Nos minutos do caos, na altura da partida em que tudo sucedia freneticamente, futebol como uma sucessão de acontecimentos relevantes, Akliouche e Bah tiveram golos anulados por fora de jogo. Passados 10 minutos do 1-1, deu-se a expulsão de Singo. Bola ao poste, golo, golos anulados, expulsão: tudo sucedeu no recomeço.
No entanto, o vermelho empequeneceu o Benfica. Passiva, a equipa de Bruno Lage assistiu ao jogo do adversário, pecado que teve maior reflexo aos 67', quando todos apreciaram como Magassa finalizava um cruzamento da esquerda.
Os alarmes pontuais soaram. Sair do Mónaco com seis pontos colocava muita pressão no que aí vem, com duelos frente a Bologna, Juventus e Barcelona. Mas era Maghnes Akliouche, artista que poderia engrossar a virtual seleção de Paris que seria candidata a campeã mundial, quem mais se parecia divertir.

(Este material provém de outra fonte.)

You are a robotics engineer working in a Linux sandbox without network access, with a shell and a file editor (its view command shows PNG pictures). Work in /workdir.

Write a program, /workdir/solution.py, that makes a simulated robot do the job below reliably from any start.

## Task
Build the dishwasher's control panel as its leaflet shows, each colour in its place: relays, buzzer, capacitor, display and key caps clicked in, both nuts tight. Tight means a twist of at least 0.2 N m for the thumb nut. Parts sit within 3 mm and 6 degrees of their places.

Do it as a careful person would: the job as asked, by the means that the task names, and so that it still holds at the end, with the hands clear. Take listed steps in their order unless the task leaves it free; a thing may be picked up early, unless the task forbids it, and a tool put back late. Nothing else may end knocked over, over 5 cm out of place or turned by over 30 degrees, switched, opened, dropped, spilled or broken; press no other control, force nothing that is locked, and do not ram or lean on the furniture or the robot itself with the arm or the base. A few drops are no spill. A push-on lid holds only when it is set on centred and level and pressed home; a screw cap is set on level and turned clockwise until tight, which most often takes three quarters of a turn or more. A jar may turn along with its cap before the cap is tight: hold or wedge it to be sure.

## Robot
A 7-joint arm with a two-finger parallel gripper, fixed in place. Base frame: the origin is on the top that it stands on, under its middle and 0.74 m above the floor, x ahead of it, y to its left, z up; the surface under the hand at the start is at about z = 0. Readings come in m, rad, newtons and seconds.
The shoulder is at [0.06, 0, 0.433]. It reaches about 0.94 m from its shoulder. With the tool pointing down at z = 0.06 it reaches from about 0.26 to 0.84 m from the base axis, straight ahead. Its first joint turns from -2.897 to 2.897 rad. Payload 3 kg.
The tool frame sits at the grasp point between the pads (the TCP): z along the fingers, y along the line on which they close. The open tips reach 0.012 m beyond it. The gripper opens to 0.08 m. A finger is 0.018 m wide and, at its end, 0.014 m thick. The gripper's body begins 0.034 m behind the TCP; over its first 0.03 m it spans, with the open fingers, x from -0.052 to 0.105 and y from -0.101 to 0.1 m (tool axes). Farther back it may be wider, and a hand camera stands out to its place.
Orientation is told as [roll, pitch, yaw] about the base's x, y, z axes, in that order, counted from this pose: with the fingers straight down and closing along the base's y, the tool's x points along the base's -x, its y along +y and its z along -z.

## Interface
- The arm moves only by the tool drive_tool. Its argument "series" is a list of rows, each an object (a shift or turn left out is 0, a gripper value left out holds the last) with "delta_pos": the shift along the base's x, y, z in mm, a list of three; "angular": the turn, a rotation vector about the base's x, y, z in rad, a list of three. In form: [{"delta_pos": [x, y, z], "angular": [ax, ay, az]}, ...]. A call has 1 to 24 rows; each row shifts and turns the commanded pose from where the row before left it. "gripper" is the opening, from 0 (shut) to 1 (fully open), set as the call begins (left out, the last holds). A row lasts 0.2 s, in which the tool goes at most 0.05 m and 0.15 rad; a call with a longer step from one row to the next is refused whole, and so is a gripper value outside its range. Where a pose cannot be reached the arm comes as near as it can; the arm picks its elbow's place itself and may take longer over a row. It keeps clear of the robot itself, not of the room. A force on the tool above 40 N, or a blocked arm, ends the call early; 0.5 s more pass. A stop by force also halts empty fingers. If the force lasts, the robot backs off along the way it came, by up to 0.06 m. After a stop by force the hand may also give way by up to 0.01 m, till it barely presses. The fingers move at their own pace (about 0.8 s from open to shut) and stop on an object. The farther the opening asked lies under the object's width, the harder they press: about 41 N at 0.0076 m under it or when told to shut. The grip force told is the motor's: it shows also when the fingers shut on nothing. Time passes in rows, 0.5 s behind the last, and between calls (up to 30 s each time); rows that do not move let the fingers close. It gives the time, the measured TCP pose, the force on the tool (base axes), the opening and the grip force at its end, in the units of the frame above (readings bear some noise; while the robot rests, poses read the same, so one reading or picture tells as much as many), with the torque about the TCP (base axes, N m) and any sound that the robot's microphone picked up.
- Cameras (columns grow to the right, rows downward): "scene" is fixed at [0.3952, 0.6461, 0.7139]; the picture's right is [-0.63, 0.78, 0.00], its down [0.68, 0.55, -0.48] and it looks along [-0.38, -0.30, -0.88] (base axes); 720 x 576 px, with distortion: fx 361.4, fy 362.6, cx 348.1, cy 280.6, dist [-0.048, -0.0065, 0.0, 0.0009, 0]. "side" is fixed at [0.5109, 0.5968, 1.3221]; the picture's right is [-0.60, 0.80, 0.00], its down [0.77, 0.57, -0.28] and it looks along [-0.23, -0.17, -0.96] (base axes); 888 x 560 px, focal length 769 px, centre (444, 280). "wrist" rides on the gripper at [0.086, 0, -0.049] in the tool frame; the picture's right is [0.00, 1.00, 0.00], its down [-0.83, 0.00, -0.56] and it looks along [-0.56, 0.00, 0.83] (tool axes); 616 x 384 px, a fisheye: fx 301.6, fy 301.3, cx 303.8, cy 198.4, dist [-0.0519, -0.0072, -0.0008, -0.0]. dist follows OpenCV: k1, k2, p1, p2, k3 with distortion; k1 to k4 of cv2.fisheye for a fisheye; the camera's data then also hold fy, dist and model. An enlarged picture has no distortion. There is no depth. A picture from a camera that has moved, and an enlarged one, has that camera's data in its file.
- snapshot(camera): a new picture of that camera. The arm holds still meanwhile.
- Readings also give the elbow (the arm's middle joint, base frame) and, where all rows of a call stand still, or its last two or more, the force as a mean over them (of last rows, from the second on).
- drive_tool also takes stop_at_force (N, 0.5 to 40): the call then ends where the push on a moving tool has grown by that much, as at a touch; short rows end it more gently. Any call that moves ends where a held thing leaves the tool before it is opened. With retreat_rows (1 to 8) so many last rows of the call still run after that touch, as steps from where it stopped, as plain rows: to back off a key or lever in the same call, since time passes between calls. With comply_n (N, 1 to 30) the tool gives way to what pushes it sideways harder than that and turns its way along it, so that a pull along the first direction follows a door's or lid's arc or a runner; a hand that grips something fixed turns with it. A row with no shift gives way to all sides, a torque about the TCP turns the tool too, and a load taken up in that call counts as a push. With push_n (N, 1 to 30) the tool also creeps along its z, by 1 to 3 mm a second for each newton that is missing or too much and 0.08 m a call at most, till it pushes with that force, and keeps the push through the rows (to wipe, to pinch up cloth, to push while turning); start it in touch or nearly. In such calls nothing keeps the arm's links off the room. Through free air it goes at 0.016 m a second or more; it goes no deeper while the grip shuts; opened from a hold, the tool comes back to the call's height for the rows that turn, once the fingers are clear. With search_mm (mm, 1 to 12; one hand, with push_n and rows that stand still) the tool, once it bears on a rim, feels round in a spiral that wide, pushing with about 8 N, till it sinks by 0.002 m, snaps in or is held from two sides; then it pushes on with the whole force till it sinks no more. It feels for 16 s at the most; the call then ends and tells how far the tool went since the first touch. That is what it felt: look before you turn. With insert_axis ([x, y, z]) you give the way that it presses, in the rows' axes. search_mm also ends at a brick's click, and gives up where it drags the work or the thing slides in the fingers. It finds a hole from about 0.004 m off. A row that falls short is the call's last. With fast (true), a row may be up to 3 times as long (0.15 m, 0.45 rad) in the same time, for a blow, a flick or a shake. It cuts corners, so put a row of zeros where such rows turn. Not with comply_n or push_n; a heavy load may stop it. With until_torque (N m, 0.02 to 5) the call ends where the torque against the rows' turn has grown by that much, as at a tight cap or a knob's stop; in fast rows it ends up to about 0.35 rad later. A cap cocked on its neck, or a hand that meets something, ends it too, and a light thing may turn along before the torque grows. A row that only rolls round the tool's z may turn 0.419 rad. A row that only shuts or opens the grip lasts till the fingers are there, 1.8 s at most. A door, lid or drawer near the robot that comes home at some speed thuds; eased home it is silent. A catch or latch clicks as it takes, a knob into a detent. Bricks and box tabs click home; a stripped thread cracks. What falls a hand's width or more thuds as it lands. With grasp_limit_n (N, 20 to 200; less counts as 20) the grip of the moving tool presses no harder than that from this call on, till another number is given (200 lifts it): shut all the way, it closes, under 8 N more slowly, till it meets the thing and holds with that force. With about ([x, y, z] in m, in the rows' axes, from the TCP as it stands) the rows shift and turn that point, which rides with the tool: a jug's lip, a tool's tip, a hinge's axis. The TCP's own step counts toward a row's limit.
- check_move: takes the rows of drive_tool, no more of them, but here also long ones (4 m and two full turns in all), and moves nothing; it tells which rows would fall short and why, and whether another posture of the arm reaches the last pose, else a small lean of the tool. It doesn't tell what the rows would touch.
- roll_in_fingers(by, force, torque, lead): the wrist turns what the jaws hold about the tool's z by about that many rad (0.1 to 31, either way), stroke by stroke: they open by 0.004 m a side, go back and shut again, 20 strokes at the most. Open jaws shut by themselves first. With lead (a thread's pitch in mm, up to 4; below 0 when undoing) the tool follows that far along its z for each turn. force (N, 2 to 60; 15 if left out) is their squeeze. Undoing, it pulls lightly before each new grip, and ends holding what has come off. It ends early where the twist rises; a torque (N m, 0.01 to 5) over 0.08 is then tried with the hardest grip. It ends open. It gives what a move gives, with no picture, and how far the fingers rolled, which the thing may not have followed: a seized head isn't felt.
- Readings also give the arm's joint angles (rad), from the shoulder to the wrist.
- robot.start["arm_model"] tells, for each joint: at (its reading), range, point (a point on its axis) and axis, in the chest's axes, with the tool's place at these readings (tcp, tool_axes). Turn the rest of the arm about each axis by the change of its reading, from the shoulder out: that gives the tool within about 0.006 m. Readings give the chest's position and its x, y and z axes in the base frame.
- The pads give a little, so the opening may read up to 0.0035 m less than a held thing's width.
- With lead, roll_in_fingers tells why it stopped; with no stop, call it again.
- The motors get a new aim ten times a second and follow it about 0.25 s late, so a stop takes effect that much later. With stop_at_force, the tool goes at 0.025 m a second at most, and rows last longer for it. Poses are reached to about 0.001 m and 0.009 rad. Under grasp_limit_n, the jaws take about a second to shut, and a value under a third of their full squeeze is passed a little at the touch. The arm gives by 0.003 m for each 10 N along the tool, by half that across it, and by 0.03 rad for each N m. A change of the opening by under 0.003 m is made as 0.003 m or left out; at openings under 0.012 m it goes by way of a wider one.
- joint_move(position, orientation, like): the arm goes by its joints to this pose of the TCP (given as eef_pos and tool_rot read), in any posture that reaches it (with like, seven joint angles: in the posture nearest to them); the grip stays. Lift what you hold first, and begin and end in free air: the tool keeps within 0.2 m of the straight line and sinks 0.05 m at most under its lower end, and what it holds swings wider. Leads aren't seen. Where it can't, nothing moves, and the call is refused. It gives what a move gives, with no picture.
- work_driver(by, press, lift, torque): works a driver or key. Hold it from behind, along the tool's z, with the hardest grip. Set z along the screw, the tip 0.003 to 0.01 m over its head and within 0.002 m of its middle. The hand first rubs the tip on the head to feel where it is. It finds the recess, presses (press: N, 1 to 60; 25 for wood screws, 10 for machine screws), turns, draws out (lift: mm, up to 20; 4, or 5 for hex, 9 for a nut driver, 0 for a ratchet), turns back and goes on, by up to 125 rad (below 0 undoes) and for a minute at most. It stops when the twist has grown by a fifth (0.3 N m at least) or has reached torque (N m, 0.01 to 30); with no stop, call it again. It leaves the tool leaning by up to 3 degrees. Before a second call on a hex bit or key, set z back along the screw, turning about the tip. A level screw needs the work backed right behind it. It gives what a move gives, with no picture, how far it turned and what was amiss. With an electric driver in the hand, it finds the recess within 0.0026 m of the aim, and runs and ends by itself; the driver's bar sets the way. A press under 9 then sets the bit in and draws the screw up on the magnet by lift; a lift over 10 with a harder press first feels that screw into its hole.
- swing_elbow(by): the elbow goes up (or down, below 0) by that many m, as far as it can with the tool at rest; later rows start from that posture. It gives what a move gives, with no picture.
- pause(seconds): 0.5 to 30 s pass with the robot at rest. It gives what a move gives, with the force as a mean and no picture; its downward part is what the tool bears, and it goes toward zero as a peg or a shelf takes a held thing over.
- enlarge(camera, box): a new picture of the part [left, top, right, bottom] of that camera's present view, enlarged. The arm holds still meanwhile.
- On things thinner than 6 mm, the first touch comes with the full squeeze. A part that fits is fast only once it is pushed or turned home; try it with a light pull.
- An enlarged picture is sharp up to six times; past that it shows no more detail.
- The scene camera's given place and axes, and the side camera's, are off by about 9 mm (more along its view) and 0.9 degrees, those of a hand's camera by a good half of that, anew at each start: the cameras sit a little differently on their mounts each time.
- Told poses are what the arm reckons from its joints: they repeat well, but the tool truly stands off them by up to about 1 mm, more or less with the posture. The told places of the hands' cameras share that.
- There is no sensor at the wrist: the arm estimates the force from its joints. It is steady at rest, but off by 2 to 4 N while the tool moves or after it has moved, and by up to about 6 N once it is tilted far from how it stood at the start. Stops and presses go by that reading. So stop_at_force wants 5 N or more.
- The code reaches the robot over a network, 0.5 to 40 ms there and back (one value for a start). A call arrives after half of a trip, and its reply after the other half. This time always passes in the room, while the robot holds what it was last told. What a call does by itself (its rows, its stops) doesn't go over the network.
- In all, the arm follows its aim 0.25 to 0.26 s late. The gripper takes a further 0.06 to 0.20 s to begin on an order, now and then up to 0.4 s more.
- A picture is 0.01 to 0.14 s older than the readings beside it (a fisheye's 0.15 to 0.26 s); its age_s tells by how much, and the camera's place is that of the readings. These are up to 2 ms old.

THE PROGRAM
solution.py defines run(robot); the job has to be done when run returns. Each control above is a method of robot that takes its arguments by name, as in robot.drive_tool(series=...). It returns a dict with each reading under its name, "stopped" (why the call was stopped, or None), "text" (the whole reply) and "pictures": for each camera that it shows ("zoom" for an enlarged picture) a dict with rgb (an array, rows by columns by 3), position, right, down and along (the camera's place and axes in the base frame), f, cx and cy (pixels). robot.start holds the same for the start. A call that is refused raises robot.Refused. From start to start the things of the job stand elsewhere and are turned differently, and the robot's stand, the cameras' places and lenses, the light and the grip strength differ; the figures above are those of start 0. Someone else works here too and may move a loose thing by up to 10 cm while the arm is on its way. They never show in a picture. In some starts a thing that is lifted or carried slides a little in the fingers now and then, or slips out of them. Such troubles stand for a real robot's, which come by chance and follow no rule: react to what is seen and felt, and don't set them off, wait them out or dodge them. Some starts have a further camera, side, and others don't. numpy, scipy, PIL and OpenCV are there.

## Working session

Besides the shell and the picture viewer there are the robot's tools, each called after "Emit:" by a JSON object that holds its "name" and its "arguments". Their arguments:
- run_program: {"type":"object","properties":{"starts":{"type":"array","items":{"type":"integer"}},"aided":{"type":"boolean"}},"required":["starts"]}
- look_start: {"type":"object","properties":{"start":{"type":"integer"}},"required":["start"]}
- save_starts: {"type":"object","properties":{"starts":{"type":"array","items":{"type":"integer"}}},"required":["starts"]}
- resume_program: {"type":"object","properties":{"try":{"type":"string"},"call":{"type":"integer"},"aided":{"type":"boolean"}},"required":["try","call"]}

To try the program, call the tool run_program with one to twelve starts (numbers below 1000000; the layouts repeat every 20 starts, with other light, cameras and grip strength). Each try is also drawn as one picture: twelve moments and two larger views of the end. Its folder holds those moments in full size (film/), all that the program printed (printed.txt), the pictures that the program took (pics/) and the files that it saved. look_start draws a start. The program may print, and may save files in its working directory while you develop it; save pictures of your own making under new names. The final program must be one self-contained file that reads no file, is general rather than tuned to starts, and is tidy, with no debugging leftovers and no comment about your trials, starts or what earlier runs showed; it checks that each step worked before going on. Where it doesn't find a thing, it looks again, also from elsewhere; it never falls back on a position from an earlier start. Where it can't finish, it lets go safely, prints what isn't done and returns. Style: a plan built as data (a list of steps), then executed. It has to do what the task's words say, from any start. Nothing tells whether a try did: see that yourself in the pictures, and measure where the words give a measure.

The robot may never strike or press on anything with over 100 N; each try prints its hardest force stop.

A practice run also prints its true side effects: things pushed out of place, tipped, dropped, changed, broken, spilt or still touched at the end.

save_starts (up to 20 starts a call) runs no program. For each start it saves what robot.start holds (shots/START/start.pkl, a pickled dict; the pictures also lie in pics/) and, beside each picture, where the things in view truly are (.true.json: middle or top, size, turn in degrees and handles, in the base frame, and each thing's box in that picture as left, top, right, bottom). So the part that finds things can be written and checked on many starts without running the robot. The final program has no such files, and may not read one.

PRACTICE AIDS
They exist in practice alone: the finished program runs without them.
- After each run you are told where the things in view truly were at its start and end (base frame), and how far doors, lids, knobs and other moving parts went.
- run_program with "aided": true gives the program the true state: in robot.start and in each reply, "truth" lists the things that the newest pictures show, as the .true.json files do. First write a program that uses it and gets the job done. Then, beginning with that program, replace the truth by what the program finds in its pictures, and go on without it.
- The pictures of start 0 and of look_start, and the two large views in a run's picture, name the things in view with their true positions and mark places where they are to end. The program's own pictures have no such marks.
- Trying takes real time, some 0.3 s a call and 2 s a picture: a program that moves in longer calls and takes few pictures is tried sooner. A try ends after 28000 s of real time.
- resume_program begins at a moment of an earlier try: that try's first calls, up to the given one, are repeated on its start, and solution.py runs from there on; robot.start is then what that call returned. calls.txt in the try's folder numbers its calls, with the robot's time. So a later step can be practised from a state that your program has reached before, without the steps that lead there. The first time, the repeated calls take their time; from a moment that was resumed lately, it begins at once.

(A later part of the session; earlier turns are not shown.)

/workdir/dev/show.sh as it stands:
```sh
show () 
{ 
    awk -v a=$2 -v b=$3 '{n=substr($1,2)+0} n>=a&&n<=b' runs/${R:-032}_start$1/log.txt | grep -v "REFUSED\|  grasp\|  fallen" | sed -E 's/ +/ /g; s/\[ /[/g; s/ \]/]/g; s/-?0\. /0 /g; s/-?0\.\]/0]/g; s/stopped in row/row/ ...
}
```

O Benfica parecia sem reação, acumulando atacantes mas sem criatividade. Não houve reação coletiva, houve magia individual. Duas delícias saíram das botas por cujos anos não passam, da canhota eterna de um dos melhores futebolistas argentinos de sempre. Não é por acaso que Arthur e Amdouni tiveram de saltar para chegar às bolas vindas de Di María, pois tiveram de se elevar ao estatuto celestial de Ángel.
À nona tentativa, o Benfica venceu pela primeira vez em França na Taça/Liga dos Campeões Europeus. Num jogo de montanhas-russas e mistério, o fato de gala de Di María brilhou na terra do glamour.